Aanleiding tot dit archeologische bureauonderzoek en inventariserend booronderzoek zijn de kavelaanvaardingswerkzaamheden die in opdracht van provincie Fryslân worden uitgevoerd. Door deze werkzaamheden worden
mogelijk archeologische resten bedreigd.
Uit het bureauonderzoek blijkt dat de plangebieden op een kwelderwal liggen die vanaf de vroege middeleeuwen bewoond is. De kwelderwal ligt wat hoger in het landschap en heeft een iets zandiger bodem dan de ruimere omgeving. Hierdoor was de kwelderwal aantrekkelijk als vestigingsplaats voor de mens. De grote hoeveelheid terpen en huisplaatsen die in het onderzoeksgebied zijn aangetroffen onderschrijven dit. Daarnaast is het zeer waarschijnlijk dat zich buiten de terpen (maar nog steeds op de kwelderwal) off site-structuren bevonden in de vorm
van greppels, sloten en sporen van landbewerking.

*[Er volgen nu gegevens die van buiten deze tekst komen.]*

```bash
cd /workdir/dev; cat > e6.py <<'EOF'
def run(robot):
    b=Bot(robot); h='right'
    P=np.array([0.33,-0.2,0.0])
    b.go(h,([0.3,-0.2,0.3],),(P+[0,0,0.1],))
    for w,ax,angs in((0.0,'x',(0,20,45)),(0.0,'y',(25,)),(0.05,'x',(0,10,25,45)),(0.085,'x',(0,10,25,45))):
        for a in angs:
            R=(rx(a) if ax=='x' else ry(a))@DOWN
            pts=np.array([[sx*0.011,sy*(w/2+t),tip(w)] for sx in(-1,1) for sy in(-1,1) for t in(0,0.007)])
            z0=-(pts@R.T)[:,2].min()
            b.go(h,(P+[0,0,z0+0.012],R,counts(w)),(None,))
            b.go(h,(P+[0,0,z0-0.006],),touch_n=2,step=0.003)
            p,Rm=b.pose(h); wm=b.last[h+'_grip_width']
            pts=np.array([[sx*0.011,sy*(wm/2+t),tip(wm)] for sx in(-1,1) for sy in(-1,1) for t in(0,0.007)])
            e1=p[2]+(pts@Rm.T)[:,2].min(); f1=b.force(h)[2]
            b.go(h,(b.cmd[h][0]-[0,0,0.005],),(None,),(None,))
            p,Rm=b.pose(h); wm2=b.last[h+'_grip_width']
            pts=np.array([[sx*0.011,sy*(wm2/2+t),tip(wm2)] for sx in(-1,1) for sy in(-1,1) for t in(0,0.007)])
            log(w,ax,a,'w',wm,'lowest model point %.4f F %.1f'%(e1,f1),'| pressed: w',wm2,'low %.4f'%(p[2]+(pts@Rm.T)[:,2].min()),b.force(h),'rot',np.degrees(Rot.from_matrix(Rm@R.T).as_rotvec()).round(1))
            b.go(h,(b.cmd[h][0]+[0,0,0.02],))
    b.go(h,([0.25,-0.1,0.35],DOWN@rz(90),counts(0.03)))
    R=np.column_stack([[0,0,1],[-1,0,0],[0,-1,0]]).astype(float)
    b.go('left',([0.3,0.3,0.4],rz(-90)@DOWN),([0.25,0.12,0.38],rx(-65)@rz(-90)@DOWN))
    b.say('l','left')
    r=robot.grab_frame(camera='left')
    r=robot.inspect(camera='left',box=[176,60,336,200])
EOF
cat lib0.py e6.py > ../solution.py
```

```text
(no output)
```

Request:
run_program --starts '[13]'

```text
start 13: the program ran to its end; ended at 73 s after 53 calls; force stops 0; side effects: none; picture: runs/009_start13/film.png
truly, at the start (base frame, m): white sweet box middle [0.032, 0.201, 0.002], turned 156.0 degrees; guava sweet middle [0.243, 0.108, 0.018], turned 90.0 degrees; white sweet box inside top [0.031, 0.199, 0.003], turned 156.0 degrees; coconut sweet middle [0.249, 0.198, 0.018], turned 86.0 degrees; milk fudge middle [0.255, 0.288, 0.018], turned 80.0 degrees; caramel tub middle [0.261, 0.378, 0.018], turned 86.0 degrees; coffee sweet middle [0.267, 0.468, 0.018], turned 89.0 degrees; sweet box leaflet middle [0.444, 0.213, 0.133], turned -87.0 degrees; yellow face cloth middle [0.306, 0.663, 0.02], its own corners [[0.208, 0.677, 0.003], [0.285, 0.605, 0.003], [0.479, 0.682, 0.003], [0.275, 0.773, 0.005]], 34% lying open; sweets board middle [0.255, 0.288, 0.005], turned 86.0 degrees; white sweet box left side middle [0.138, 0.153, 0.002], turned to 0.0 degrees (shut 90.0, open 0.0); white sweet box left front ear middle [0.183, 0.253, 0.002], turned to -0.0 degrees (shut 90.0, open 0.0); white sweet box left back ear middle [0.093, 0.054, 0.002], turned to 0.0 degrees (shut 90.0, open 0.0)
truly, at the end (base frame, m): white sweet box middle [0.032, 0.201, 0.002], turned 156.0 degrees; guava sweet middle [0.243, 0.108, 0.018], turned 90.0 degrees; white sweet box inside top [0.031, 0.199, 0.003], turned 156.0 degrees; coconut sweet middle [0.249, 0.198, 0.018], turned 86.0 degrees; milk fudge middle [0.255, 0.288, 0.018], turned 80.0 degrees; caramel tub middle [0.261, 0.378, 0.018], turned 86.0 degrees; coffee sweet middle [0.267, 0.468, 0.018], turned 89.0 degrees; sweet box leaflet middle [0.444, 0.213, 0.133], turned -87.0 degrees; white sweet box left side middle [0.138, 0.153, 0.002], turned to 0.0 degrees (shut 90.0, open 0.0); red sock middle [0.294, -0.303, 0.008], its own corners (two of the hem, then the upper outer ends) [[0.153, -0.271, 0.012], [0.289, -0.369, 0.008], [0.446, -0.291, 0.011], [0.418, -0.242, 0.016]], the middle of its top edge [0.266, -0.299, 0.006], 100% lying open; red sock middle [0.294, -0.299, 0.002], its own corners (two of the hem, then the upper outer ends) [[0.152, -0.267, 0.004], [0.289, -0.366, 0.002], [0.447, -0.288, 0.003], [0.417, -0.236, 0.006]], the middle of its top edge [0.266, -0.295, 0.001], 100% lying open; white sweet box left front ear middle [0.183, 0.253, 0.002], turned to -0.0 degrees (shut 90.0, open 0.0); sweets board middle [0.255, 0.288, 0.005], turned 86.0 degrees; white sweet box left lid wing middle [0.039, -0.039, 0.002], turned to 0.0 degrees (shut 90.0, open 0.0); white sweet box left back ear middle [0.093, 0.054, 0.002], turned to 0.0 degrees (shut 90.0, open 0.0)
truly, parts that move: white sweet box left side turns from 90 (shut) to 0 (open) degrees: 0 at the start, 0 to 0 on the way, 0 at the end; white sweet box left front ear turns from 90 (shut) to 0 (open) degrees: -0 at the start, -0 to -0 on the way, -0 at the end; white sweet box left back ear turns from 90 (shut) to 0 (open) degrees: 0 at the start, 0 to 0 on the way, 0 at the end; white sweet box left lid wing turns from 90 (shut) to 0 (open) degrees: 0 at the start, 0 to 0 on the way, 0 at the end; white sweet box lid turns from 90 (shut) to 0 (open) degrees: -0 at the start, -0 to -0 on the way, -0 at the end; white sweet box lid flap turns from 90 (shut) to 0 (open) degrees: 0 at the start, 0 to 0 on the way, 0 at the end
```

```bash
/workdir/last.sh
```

Ook valt niet uit te sluiten dat in het gebied vlaknederzettingen liggen, die niet direct op hoogte- of geomorfologische kaarten zichtbaar zijn.
Het verkennende booronderzoek binnen de onderzoeksgebieden heeft aangetoond dat de bodem van onder naar boven bestaat uit afzettingen van een kwelderwal die naar boven toe geleidelijk overgaan in een humeuze bouwvoor. In de boringen zijn geen aanwijzingen gevonden voor bodemlagen met archeologische potentie. Er zijn geen archeologische indicatoren aangetroffen.